When my husband and I met he was joining my show "already in progress" so to speak. I had a long career of dating the same guy in a different package with the same problems. And I was sick and tired of it. So I tried online dating, and much to my surprise it worked! TA DA! Well duh it worked you paid it to work for you...

He and I became friends and talked for months about who else we were dating and where we wanted our lives to go and where we saw ourselves in two or three years, and then in five and then in ten...

And I have to tell you while we were up late and on the phone or on a date we were the only two people in the world and it was fine for me. I wanted that, I needed that.

We met on eHarmony and were matched in late 2005 talked through most of 2006 and began dating, took a break at my hand and then were married in November of 2007. A process that now looking back was entirely too short. When they match you, you already know everything from religion to blood type and shoe size amongst favorite books personal goals and what the persons friends may or may not think about them from their perspective.

Now part of me loved that, I love getting to know people. QUALITY people and eHarmony completely delivered that.

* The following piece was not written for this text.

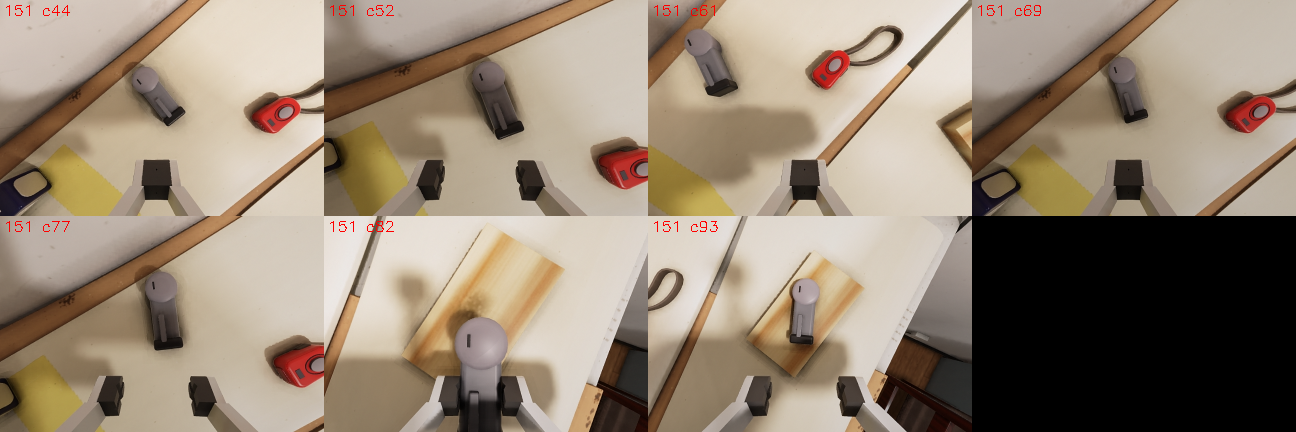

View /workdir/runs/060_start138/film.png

But once their part was done I let the communication go by the wayside and I was completely and utterly twitterpated with my now husband... this would come back to bite me in the ass later...

eHarmony is fantastic and I would recommend it to any one who is done with conventional dating.
But I would also recommend new couple counseling to ALL the people that get engaged coming from me I think we needed that and after talking to other couples I think they needed it too.

I just don't know what happened between I'm falling for you and I do...

Things they dont tell you when you get engaged.

It has come to my attention that marriage is a club, a right of passage if you will that people desperately want you to join so you two can share in the love and triumph and stability among many other things that marriage brings...

But it also brings heartbreak, death of dreams, confusion and more often that not game playing, oh yes that ever so seductive dance that we do while dating... Much to your dismay it continues while you're married...

When I got engaged no one was honest with me, and now that i am in my second year of marriage I wish they would have been. I think more men and women need to talk about this. I would have been better prepared for the daily struggle of a NORMAL marriage had my friends and FAMILY said something.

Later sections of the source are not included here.